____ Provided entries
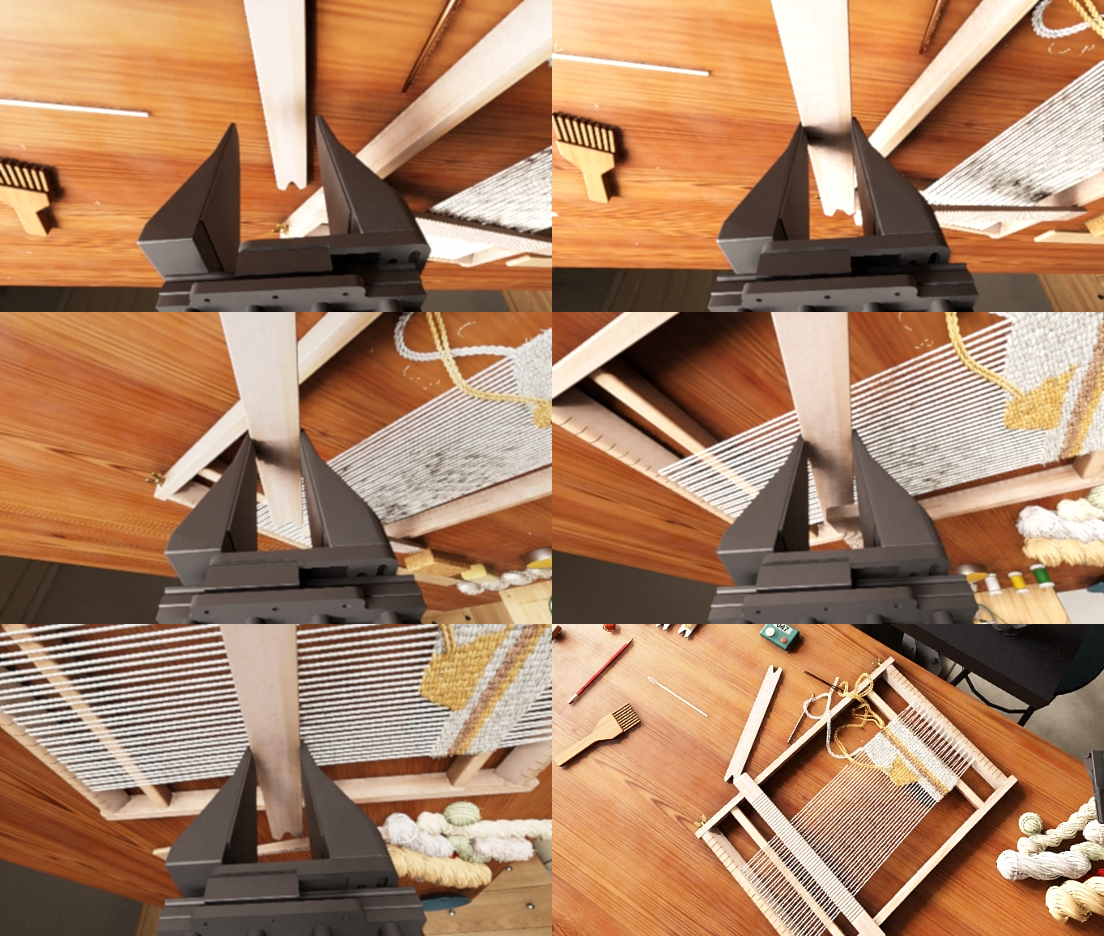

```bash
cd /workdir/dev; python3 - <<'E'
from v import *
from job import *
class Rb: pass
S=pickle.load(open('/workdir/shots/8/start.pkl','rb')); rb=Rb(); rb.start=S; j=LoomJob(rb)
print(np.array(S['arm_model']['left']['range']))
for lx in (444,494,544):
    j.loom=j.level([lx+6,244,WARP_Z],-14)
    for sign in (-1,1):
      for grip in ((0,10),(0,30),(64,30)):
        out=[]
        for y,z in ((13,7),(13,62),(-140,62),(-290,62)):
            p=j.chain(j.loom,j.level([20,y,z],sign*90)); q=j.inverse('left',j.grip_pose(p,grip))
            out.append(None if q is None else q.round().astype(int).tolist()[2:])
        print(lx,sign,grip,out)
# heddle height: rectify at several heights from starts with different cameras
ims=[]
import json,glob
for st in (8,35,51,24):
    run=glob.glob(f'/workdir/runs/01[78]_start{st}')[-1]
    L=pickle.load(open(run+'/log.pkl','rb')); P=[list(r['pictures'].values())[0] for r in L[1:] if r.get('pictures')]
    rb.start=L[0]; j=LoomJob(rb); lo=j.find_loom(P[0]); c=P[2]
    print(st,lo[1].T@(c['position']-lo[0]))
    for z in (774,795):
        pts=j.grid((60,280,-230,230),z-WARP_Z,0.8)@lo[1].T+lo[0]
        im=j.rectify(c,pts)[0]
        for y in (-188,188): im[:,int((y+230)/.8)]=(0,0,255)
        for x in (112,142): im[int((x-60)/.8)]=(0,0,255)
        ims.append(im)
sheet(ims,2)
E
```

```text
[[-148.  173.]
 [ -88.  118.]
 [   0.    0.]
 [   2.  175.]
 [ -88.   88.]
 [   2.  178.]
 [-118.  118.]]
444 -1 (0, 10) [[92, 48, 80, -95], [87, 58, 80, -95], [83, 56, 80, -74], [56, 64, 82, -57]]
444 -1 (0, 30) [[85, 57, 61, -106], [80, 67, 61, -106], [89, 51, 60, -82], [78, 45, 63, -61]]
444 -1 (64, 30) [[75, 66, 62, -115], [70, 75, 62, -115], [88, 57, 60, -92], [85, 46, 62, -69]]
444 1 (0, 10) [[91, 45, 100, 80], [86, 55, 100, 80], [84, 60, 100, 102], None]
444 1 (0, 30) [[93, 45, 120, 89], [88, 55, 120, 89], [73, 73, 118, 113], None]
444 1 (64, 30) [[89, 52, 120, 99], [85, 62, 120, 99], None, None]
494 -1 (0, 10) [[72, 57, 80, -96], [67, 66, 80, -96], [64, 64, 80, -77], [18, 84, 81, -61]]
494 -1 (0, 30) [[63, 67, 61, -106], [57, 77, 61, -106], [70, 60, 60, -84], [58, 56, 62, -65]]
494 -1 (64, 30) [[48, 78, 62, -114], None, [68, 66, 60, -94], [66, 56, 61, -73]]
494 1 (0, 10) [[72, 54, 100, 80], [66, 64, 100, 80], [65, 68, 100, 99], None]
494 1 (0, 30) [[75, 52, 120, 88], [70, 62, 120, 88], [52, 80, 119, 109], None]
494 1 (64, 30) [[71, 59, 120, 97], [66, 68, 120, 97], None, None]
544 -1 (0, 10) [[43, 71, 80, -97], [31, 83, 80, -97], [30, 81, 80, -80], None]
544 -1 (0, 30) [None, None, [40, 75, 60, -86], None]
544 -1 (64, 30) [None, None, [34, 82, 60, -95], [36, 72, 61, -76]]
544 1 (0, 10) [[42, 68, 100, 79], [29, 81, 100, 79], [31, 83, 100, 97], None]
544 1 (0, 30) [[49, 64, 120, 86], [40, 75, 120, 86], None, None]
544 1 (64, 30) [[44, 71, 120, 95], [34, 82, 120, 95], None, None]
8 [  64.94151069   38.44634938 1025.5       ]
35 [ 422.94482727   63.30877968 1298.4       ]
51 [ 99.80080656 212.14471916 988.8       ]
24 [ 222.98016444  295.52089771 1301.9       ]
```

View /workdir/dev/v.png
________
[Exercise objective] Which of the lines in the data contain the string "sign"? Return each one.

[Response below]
    for sign in (-1,1):
            p=j.chain(j.loom,j.level([20,y,z],sign*90)); q=j.inverse('left',j.grip_pose(p,grip))
        print(lx,sign,grip,out)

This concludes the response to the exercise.